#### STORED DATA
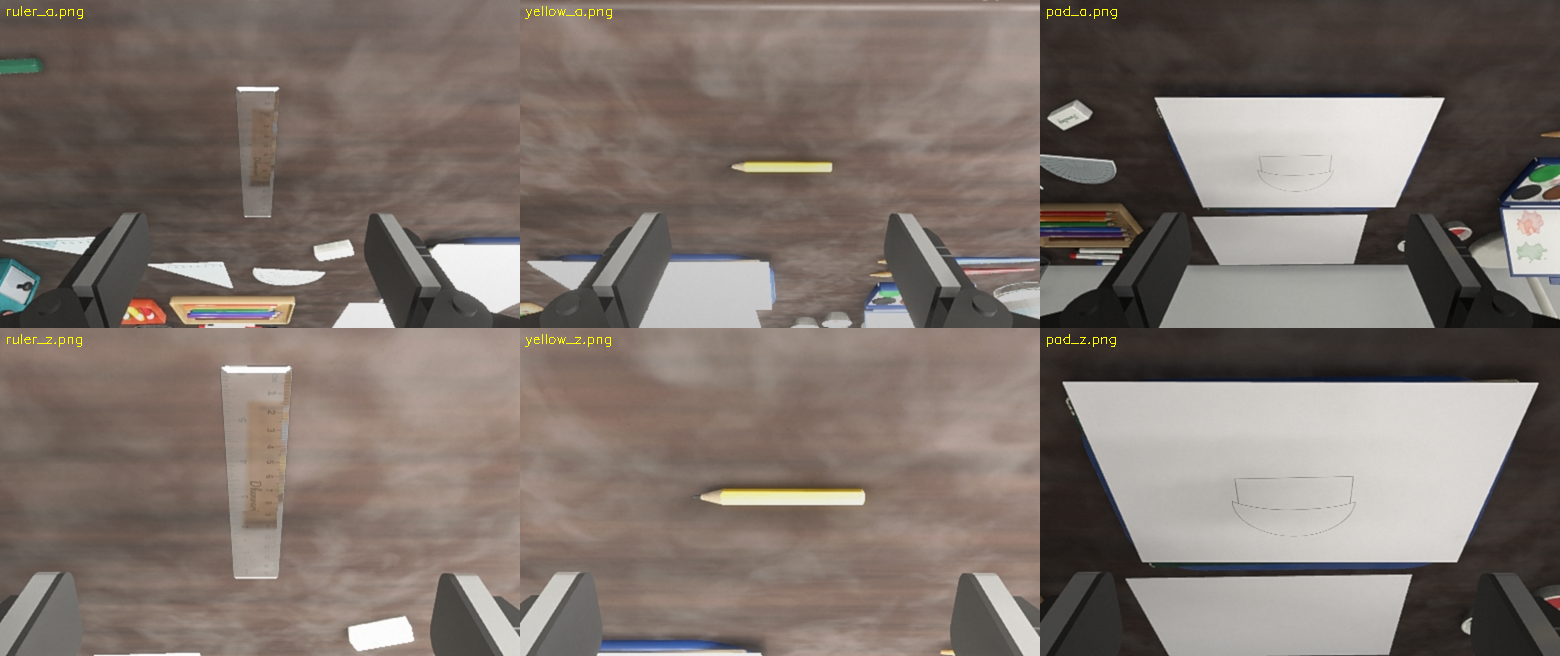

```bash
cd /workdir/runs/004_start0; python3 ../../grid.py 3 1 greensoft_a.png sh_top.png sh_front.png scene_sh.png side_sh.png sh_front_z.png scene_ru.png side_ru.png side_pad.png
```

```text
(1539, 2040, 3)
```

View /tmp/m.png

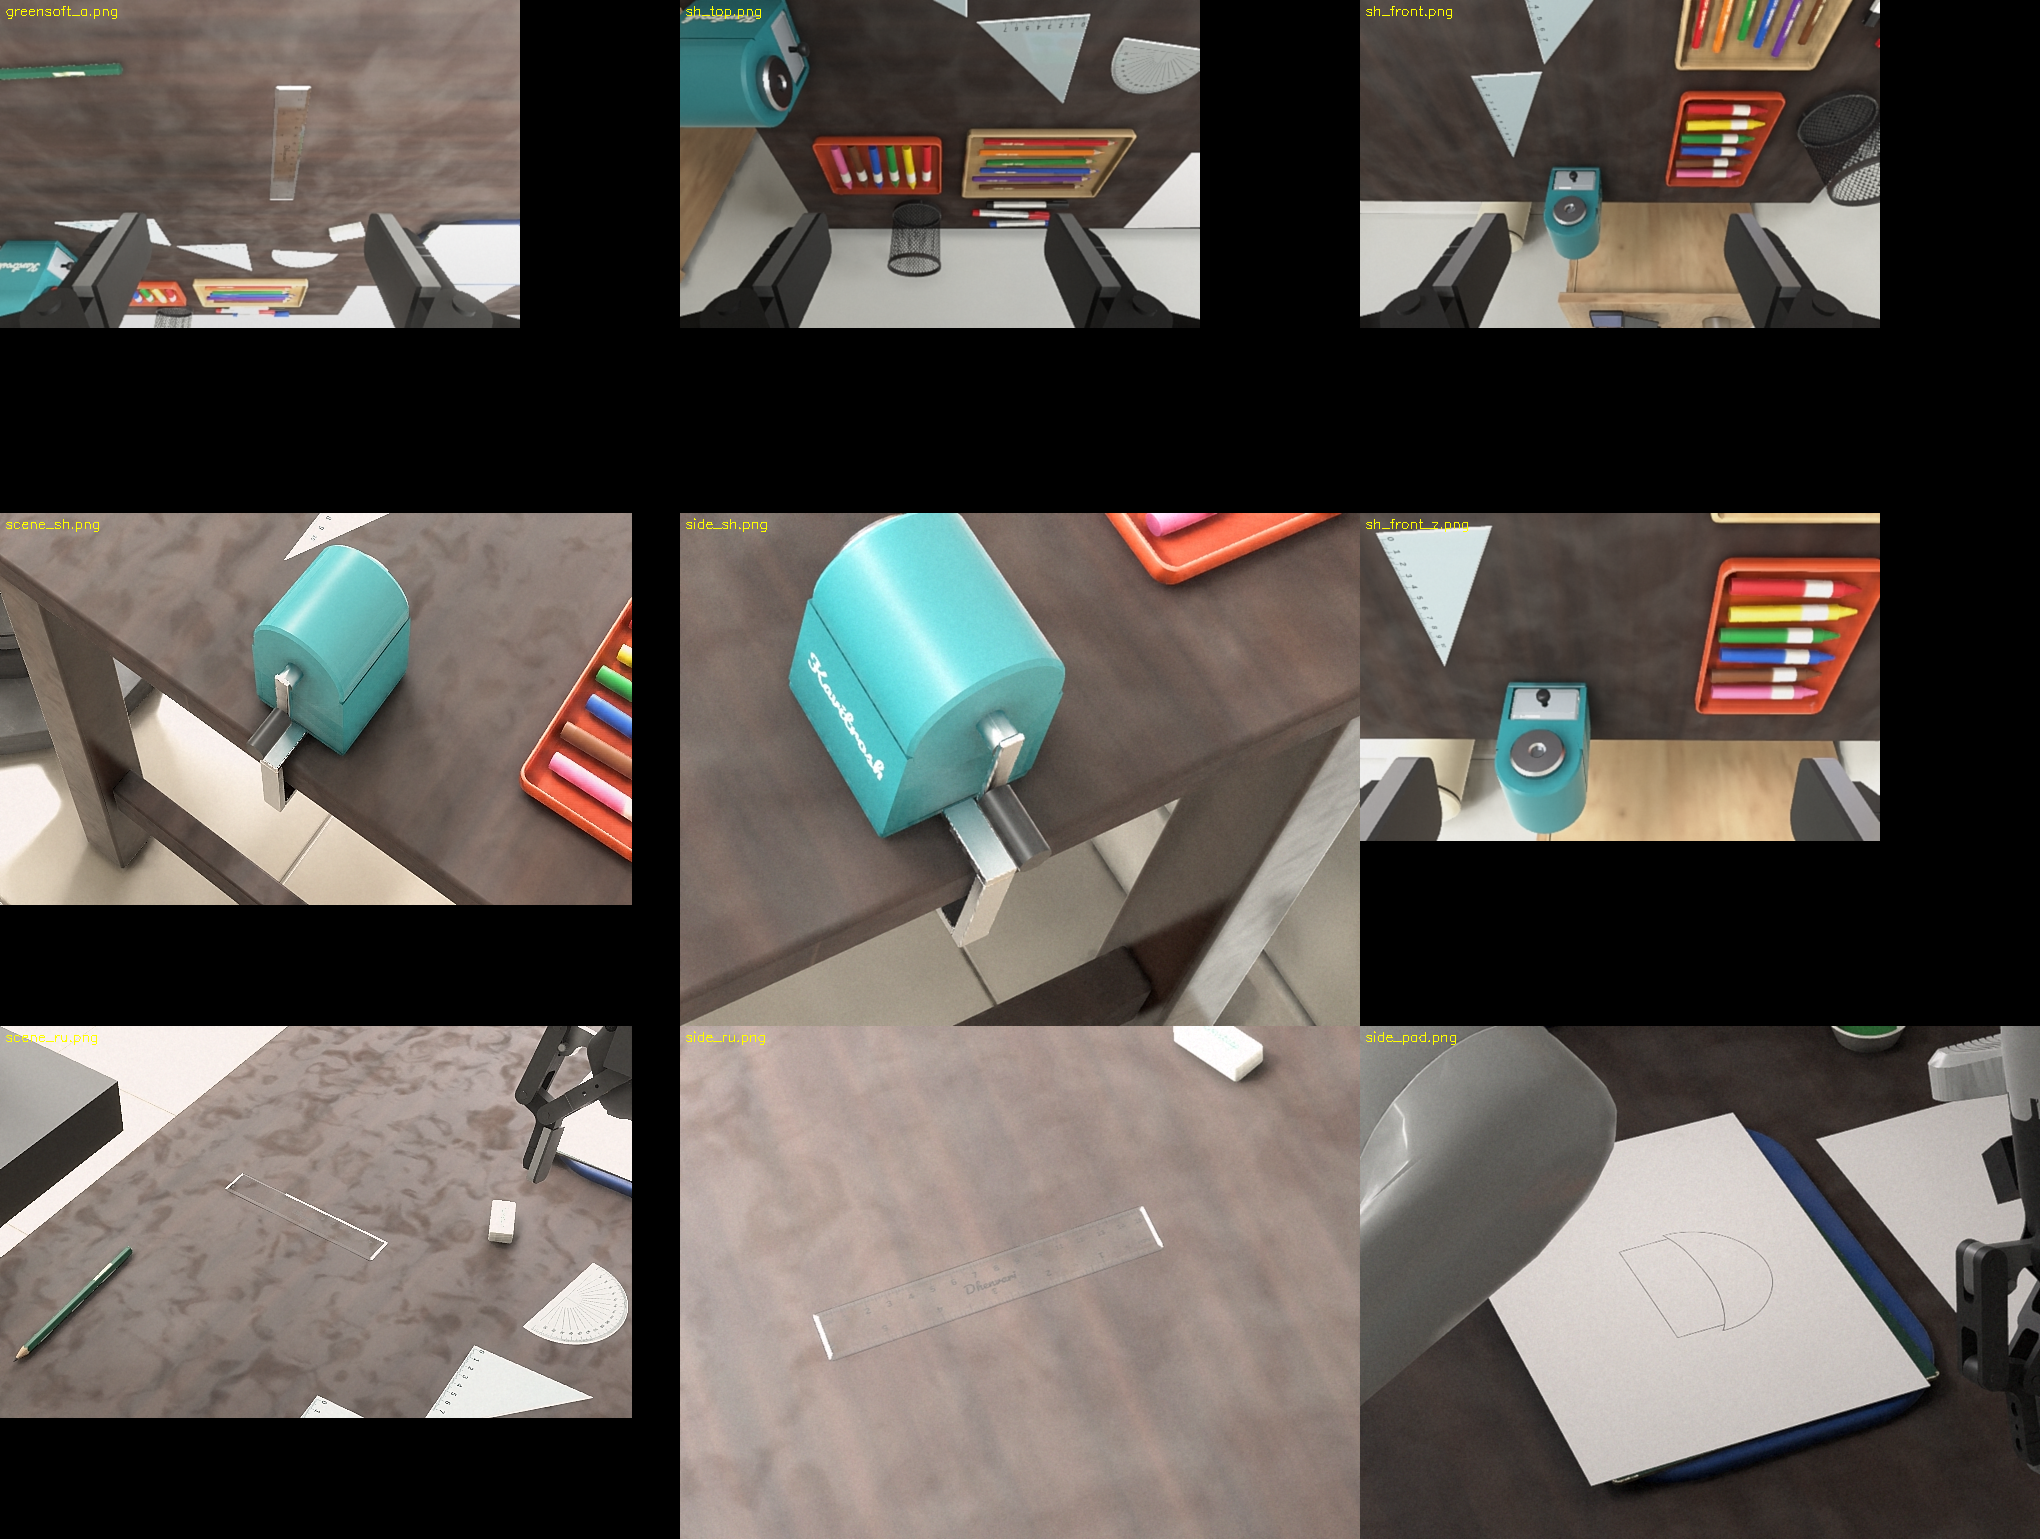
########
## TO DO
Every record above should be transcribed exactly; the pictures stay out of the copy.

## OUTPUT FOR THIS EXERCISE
```bash
cd /workdir/runs/004_start0; python3 ../../grid.py 3 1 greensoft_a.png sh_top.png sh_front.png scene_sh.png side_sh.png sh_front_z.png scene_ru.png side_ru.png side_pad.png
```

```text
(1539, 2040, 3)
```

View /tmp/m.png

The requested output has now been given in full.